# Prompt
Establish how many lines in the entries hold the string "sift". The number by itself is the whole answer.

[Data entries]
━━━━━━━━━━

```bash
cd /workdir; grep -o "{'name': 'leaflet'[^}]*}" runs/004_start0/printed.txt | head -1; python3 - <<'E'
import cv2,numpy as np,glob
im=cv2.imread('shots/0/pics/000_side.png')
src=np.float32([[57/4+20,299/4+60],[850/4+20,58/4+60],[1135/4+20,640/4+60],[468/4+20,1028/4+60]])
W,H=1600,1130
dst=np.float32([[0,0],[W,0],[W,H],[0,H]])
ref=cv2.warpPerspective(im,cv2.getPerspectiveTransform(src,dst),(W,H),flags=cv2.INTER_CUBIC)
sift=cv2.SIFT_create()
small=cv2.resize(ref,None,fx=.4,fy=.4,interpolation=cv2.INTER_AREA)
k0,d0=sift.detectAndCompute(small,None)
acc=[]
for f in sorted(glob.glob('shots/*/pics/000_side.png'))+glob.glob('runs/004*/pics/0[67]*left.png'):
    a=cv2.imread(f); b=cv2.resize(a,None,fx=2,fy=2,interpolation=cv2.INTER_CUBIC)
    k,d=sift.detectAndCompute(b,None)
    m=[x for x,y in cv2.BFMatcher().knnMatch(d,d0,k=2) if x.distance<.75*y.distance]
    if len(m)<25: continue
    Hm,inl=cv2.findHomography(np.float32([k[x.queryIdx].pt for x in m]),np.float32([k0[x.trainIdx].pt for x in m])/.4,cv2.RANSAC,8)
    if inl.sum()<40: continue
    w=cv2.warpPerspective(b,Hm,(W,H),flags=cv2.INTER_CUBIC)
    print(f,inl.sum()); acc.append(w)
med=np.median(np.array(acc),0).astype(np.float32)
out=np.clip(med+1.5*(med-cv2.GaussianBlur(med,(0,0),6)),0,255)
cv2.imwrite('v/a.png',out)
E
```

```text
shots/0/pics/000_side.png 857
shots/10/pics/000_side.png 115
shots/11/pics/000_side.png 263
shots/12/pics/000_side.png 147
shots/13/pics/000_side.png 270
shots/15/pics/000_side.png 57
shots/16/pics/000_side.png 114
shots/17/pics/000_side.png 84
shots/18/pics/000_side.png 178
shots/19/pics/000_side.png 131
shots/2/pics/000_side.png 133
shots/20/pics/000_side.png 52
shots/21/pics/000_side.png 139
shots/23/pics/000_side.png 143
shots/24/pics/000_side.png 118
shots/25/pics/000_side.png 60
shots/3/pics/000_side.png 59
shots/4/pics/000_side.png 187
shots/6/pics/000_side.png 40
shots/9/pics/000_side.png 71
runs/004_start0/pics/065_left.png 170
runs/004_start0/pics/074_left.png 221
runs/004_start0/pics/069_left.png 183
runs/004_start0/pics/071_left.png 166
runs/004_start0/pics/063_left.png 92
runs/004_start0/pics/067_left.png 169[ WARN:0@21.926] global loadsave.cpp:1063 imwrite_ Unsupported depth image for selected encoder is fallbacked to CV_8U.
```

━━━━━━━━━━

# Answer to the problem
3